Finma told the FT it had withdrawn the bank’s licence and ordered its liquidation before the US made its move but Swiss law prevented it from immediately enforcing the moves.

“Suspensive effect was granted as a result of the bank’s appeal and Finma was prohibited by the court from communicating and enforcing the liquidation,” it said. “Finma’s liquidation order only took effect on 27 February, when the bank withdrew its appeal.” 

Finma’s final report, released when it announced that MBaer was finally in liquidation, found the bank had serious organisational deficiencies, repeatedly failed to comply with anti-money laundering obligations, had processed transactions for clients under sanctions and allowed some to circumvent asset freezes.

In recent weeks the bank started repaying clients’ money in stages as it carried out anti-money laundering reviews for each of them.
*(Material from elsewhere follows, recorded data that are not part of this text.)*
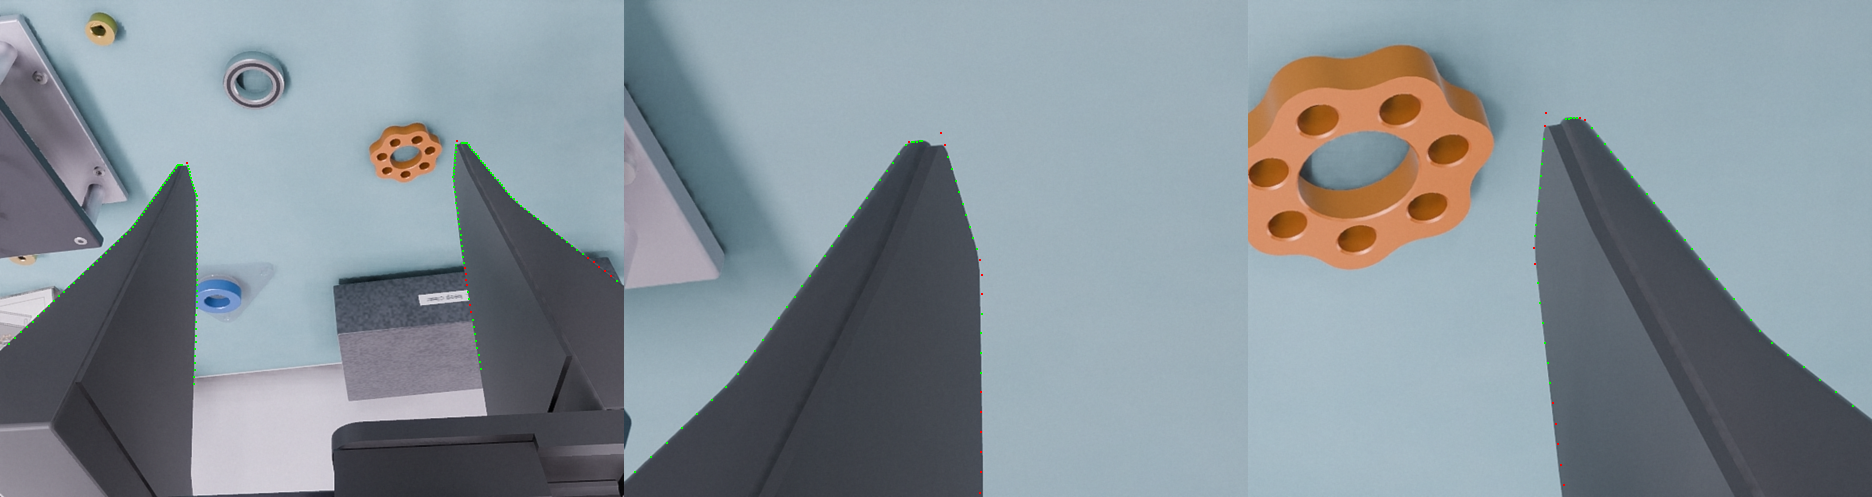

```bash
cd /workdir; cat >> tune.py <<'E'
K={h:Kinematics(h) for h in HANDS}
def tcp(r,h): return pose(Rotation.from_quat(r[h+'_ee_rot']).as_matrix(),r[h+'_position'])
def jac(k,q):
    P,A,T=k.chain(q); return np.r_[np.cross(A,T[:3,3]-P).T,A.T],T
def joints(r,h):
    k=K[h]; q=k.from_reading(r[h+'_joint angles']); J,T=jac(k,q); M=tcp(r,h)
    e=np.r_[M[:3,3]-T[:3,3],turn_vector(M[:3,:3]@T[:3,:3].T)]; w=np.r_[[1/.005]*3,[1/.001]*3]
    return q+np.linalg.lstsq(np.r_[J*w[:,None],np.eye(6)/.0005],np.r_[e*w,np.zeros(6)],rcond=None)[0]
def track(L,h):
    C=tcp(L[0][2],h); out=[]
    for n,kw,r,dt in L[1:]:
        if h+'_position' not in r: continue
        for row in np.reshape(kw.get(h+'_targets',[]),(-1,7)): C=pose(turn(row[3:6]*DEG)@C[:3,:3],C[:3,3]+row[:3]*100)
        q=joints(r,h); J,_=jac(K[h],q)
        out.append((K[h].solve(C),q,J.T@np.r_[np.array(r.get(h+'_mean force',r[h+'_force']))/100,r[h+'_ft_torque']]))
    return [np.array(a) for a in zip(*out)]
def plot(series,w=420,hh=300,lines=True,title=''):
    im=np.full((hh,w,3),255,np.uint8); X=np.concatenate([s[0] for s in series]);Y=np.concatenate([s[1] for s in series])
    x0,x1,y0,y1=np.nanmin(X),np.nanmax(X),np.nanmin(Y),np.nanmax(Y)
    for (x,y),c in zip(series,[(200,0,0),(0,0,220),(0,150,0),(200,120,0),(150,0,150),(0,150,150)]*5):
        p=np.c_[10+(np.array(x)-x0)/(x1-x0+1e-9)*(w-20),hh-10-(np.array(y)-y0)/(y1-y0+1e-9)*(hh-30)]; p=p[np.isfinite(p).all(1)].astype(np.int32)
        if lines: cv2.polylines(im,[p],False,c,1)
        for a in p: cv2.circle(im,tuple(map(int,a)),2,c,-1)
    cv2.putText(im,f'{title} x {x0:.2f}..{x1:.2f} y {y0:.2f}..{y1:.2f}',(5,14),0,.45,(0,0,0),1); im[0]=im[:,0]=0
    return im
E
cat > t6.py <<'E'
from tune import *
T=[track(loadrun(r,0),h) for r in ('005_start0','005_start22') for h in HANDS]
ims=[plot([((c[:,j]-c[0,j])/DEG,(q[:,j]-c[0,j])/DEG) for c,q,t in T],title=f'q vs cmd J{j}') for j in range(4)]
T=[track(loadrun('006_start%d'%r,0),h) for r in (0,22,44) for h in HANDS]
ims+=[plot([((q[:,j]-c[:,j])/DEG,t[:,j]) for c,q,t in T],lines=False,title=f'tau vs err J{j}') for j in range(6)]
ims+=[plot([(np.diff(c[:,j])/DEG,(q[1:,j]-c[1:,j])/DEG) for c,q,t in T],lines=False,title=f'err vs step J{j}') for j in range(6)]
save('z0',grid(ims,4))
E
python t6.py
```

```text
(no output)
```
But a notice on its website now says that for the time being “no repayment of client funds is possible” after it was cut off from Switzerland’s interbank payments system.

On a recent visit by the FT to MBaer’s offices by Zurich’s lakefront, the lights were on and some employees were in meetings. 

Viehweg, who was there assisting liquidators, did not respond to a request for an interview. 

Bär was “not available”, a bank employee told the FT. A page on MBaer’s website detailing the banking scion’s back-story has since been removed. 

“It’s a sad story,” said one person who knew Bär. “But some of these old family names struggle with the huge pressure on them.”